With less support during the pandemic – are parents struggling to control their addictions?

The pandemic has had an enormous impact on all of our lives. Many of us have faced and are still facing stressful situations, which can be emotionally overwhelming.

Public health actions, such as social distancing and lockdowns, have been necessary to reduce the spread of COVID-19. However, they have also left many feeling isolated and lonely, thus causing stress and anxiety. It has been especially difficult for parents who have been faced with the added pressure of their children being home from school.

With a significant fall in support available to parents, drug and alcohol addiction levels have risen, raising concerns for the children in their care.  Research shows that “44.3% of parents with children <18 years living at home reported worse mental health as a result of the COVID-19 pandemic compared with 35.6% of respondents without children” BMJ.

What is concerning is that more parents have been self-medicating during the pandemic – with parental drug and alcohol use seeing an increase through these uncertain times.

By February 2021, the number of people contacting the NSPCC “with concerns about drug and alcohol misuse among parents” had risen by 66%. The Covid-19 pandemic and subsequent lockdowns have created a perfect storm for families affected by this problem.

With delays in treatments and rehabilitation programmes, the situation may fare even worse. “Though it’s been less discussed, the COVID-19 pandemic has also likely led to a rise in relapse rates for those in recovery from drug abuse.” Neeraj Gandotra, MD, the chief medical officer at the Substance Abuse and Mental Health Services Administration (SAMHSA).

While services available for addicts and their children have to facilitate pre-pandemic misusers, there has now been a new wave of parents turning to drugs and alcohol due to the stresses of the pandemic. “We’ve not only seen a rise in contacts and referrals but we’re also seeing families who weren’t previously known to children’s services requiring help and support for substance misuse.” (NSPCC).

There is also the added worry that when restrictions are placed on pubs, bars and nightclubs, parents may start misusing at home around their children – which could have devastating consequences for the children.  It should be noted however that this “does not necessarily mean a child will experience abuse, but it can make it more difficult for parents to provide safe and consistent care and this can lead to abuse or neglect. It can also have a serious impact on children’s emotional well-being.” NSPCC.

Excessive alcohol consumption around a child

Notably, Drinkaware suggested in August 2020, that around two in five (38%) of people on furlough and a third (33%) of parents with at least one child under 18, had been drinking more alcohol since the start of lockdown. Additionally, data from a consumer purchasing panel has shown that just over 12.6 million extra litres of alcohol were sold in shops and supermarkets during the 2020/21 financial year compared to 2019/20 (a 24.4% increase).

With the sudden increase in demand for children’s services, drug/alcohol addiction facilities and family courts services, these have been put under an immense amount of pressure, not to mention these services having to deal with various lockdowns and the subsequent large backlogs.

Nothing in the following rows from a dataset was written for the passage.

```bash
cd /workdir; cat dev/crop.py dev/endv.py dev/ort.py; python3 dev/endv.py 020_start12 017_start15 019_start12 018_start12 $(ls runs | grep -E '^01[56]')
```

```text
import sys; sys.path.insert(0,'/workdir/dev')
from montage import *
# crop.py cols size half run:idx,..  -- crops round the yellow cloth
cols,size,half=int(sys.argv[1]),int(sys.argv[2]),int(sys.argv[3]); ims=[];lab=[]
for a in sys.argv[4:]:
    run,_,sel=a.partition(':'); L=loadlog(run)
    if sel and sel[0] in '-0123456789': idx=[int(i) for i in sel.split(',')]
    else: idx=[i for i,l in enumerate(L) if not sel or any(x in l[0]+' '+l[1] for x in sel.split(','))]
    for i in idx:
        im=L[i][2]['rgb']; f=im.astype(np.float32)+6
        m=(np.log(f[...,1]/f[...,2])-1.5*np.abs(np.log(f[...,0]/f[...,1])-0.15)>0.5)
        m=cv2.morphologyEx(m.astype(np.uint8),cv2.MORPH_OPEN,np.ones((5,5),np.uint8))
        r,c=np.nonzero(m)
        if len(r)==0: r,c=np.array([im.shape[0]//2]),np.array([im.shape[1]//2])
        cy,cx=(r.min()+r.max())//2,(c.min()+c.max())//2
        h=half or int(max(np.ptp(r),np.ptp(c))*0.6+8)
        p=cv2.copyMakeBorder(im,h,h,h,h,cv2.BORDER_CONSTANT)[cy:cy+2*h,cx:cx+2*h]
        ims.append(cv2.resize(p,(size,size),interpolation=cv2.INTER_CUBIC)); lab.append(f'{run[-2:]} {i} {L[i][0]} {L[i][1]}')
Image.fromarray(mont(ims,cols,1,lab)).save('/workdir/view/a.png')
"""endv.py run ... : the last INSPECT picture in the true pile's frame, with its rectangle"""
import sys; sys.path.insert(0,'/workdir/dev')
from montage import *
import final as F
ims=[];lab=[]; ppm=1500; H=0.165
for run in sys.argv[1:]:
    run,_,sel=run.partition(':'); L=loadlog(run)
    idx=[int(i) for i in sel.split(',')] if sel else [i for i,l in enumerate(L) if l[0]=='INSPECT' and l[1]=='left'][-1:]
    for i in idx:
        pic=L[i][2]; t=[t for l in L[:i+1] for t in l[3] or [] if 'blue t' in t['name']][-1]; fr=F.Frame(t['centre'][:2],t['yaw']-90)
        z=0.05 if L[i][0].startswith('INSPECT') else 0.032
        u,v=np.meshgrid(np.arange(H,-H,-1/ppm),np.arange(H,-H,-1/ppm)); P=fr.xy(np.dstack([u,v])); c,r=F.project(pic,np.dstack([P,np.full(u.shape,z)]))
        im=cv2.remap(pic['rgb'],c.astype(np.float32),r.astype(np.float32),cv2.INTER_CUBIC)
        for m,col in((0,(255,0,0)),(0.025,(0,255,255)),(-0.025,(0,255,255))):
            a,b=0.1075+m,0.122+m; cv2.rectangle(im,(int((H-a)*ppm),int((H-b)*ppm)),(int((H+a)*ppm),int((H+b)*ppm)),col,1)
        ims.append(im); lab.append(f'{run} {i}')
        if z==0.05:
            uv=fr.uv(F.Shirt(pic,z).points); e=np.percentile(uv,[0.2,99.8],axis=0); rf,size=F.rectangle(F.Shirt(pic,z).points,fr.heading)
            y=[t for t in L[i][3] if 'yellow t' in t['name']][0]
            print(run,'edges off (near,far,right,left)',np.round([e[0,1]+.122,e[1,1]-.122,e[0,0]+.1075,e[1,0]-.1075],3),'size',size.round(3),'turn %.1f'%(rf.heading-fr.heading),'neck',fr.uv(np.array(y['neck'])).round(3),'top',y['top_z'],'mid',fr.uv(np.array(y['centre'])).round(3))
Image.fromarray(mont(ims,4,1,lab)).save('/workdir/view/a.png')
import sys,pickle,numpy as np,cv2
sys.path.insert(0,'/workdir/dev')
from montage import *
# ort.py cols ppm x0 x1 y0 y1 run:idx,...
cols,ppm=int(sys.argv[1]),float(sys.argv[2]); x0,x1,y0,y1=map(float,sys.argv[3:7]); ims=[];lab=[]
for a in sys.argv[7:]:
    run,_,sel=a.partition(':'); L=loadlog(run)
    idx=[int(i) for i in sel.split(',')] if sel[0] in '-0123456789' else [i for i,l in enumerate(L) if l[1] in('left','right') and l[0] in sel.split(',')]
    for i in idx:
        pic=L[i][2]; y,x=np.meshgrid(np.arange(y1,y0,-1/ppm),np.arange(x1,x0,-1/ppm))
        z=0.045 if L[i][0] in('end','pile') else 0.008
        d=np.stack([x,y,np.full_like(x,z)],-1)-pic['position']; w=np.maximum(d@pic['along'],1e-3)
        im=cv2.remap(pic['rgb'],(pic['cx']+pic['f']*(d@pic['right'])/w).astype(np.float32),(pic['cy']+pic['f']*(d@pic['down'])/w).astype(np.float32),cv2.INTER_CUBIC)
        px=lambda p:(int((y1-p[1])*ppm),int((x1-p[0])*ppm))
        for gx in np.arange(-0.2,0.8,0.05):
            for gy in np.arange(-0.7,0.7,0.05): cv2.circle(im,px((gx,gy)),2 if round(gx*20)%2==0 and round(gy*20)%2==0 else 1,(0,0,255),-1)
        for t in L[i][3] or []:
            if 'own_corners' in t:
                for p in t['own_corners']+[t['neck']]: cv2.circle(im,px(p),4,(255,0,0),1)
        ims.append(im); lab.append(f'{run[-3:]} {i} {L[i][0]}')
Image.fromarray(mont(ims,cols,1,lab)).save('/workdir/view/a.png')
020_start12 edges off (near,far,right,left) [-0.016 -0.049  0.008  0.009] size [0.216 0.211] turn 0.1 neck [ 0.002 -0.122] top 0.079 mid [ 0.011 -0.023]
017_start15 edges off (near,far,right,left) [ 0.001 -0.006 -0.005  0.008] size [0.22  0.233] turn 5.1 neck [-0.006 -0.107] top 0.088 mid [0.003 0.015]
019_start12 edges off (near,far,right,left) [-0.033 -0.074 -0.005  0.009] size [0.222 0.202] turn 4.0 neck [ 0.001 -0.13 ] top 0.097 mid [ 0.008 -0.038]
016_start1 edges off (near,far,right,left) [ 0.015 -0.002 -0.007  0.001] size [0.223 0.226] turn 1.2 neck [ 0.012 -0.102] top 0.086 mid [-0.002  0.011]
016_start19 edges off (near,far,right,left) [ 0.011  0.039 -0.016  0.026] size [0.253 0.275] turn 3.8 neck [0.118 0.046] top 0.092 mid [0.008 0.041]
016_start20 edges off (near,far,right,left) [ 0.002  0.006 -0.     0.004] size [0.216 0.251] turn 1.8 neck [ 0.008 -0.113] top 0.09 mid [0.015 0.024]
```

The increase in the need for these services is likely to remain extremely high. Drinkaware are concerned that “for a significant number of people, lockdown levels of drinking may become ingrained and hard to break” – leading to alcohol dependence. This means the need to manage the backlog is even greater.

How to tackle the backlogs…?

To help parents struggling with addiction, the NSPCC is calling on the government, health boards and councils to ensure substance misuse services continue throughout the pandemic. The charity has called for a Covid recovery strategy to support children and young people who have experienced trauma. With more funding these government bodies could offer extra support.

Unfortunately however, due to the various support schemes the government has run during the pandemic, funding is tight and this alone doesn’t eliminate any potential immediate risk to the child, as recovery can take months or even years.  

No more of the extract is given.